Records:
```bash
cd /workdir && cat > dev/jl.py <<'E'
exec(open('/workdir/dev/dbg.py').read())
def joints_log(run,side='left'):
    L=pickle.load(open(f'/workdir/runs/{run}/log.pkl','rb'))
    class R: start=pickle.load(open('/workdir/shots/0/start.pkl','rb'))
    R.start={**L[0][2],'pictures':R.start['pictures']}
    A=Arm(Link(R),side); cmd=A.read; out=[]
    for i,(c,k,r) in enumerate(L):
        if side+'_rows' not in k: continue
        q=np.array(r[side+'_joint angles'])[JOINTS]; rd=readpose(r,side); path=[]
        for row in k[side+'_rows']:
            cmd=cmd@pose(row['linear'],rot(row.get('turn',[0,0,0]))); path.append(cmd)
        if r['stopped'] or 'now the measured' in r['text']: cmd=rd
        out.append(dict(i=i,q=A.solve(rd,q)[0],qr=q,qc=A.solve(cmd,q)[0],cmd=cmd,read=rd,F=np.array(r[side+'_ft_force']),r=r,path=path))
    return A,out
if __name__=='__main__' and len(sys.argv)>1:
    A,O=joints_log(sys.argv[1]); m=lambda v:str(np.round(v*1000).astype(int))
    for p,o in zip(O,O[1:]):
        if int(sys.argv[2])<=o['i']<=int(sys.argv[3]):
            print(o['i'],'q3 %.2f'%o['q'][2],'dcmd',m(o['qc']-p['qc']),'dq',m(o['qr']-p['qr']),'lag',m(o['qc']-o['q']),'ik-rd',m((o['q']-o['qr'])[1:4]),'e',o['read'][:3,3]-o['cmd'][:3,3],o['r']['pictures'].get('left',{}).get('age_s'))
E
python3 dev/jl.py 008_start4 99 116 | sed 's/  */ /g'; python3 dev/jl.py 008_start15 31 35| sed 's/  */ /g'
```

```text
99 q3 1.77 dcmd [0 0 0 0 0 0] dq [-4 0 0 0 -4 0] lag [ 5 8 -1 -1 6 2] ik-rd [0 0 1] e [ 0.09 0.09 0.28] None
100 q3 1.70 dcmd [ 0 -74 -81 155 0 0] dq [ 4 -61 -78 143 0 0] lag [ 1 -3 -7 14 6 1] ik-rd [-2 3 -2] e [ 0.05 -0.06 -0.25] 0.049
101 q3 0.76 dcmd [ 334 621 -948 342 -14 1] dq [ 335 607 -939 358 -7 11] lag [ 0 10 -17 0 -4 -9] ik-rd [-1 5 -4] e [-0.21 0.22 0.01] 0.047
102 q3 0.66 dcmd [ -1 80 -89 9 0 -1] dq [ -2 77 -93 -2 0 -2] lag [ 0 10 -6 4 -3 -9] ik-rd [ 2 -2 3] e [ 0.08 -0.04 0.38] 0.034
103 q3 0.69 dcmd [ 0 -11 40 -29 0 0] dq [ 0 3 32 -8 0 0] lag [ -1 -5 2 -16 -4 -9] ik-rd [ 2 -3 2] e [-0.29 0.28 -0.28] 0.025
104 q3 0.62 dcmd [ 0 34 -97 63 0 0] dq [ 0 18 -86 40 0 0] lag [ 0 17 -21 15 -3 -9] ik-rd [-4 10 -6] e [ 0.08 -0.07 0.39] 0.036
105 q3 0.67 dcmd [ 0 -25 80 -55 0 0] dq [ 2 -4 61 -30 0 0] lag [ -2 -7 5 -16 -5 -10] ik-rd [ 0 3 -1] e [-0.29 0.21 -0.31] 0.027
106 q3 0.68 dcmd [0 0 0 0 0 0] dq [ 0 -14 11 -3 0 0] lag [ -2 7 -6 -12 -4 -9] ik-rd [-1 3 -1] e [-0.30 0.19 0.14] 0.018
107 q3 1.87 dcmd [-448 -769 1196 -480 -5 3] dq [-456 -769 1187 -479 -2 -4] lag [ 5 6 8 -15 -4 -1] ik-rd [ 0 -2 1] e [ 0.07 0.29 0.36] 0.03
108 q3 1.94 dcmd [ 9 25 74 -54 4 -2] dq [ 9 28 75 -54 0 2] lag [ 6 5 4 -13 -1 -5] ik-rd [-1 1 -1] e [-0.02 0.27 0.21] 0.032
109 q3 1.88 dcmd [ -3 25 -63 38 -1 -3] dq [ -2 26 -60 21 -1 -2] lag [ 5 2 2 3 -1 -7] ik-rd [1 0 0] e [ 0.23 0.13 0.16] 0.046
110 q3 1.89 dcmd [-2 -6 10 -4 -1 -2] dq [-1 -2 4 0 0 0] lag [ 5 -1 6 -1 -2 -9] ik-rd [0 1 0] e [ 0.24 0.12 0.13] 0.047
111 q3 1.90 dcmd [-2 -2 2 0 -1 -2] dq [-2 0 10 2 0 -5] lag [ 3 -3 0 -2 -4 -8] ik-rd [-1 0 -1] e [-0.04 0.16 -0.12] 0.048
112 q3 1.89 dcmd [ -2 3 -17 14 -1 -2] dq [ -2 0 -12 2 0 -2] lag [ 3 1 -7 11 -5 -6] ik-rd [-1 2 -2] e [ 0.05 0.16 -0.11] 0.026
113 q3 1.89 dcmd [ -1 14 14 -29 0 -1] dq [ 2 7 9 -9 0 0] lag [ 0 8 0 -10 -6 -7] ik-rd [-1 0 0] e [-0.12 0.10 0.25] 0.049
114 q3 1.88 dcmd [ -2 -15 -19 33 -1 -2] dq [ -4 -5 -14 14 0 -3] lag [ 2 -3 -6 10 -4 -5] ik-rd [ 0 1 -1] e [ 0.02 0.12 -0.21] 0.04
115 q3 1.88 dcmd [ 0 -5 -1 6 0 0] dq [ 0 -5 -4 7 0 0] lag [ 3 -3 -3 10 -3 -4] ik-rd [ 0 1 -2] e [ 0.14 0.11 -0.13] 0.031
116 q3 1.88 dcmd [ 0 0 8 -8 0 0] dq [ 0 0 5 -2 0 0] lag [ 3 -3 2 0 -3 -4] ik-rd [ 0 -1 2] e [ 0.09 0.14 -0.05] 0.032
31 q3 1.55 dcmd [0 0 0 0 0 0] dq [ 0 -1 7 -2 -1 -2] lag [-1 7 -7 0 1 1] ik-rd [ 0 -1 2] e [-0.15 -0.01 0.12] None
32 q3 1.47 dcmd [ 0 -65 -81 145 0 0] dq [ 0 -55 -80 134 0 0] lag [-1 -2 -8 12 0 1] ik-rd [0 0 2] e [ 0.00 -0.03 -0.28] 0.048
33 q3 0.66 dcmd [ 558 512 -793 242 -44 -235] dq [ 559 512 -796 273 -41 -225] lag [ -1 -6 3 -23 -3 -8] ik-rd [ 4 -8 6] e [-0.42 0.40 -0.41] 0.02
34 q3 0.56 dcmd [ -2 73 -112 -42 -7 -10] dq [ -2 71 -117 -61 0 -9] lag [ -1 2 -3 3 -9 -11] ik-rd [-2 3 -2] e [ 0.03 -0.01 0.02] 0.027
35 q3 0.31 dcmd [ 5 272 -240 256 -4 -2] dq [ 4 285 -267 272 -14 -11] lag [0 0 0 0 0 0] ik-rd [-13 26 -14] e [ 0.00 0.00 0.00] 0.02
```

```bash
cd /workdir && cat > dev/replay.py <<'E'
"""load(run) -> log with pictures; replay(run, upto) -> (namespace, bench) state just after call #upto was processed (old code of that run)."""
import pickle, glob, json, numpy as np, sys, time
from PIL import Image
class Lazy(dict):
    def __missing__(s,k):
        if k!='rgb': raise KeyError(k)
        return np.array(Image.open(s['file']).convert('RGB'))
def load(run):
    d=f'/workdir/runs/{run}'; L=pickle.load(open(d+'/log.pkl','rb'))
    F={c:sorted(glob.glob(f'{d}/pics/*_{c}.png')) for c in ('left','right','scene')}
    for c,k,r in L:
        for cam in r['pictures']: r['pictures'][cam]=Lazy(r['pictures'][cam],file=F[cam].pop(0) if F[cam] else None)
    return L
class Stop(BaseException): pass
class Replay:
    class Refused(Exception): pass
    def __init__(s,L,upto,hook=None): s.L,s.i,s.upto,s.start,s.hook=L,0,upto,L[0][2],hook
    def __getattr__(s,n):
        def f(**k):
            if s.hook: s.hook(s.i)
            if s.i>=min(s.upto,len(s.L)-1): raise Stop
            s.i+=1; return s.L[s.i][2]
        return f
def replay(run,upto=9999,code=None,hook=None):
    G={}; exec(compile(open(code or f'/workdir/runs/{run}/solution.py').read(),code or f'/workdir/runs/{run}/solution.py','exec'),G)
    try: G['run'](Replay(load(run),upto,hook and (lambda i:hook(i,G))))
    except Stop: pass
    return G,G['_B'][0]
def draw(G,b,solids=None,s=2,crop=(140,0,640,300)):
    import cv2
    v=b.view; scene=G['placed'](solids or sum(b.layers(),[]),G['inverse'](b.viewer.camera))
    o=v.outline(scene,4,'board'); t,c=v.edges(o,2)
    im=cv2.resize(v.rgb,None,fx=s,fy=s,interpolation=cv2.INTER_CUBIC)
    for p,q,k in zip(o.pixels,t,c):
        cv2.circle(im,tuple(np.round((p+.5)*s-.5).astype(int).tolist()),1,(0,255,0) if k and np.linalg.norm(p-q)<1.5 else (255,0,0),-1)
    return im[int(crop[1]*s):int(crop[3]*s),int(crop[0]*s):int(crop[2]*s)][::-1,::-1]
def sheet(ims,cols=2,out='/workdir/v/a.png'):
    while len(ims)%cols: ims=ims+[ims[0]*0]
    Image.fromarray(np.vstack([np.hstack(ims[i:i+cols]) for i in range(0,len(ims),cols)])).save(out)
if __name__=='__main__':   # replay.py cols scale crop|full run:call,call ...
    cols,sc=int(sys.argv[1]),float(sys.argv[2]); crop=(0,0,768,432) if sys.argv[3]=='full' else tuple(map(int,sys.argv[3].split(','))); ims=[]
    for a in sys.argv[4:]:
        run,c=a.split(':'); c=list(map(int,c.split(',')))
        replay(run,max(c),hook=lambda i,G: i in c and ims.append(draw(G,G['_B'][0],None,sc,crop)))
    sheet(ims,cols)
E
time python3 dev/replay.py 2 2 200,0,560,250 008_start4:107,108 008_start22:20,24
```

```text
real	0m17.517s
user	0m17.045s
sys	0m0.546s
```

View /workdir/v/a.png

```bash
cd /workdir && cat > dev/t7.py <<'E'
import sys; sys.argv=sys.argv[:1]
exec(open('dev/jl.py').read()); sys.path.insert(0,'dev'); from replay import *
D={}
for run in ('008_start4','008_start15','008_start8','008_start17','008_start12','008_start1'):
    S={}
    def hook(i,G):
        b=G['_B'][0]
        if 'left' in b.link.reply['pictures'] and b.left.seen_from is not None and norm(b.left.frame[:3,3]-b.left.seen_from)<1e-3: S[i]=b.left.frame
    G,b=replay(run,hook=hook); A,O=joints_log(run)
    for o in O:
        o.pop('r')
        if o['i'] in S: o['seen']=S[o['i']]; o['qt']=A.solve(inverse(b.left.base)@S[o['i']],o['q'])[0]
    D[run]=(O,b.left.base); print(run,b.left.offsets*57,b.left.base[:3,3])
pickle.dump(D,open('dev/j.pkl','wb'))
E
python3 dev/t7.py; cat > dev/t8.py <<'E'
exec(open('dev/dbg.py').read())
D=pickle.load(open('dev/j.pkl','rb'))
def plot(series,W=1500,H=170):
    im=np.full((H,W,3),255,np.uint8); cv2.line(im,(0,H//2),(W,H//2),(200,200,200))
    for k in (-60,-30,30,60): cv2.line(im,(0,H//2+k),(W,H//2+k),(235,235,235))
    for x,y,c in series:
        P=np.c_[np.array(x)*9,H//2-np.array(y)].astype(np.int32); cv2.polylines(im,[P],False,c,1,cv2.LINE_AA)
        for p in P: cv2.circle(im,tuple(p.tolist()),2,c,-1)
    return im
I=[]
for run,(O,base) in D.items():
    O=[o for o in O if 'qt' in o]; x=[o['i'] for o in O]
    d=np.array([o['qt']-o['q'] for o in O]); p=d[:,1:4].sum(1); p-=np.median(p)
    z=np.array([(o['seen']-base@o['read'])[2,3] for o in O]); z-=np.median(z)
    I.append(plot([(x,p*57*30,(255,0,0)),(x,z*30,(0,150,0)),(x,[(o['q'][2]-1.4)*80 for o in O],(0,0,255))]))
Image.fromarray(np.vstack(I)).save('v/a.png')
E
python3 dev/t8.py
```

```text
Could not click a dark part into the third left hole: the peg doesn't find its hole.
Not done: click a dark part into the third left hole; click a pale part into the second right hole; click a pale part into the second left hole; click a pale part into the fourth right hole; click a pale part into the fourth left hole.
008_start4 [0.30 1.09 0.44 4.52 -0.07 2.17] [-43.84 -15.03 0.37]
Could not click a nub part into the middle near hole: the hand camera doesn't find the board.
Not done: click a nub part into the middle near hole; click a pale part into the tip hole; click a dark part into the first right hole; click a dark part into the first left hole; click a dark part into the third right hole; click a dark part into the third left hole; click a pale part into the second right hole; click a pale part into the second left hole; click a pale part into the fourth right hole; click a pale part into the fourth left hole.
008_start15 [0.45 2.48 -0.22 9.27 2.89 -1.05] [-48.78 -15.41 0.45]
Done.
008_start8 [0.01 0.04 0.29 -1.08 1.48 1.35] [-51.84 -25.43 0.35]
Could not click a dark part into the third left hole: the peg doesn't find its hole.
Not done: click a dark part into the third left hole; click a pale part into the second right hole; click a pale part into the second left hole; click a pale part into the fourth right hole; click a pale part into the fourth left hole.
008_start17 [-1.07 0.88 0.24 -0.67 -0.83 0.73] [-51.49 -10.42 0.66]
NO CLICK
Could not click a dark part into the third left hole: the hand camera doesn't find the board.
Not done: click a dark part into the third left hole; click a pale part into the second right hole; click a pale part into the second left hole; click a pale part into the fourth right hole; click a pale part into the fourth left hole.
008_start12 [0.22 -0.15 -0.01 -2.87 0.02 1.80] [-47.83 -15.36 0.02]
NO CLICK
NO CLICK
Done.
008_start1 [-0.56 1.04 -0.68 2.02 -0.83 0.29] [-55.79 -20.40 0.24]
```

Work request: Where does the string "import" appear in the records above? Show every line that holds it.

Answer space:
import pickle, glob, json, numpy as np, sys, time
from PIL import Image
    import cv2
import sys; sys.argv=sys.argv[:1]
exec(open('dev/jl.py').read()); sys.path.insert(0,'dev'); from replay import *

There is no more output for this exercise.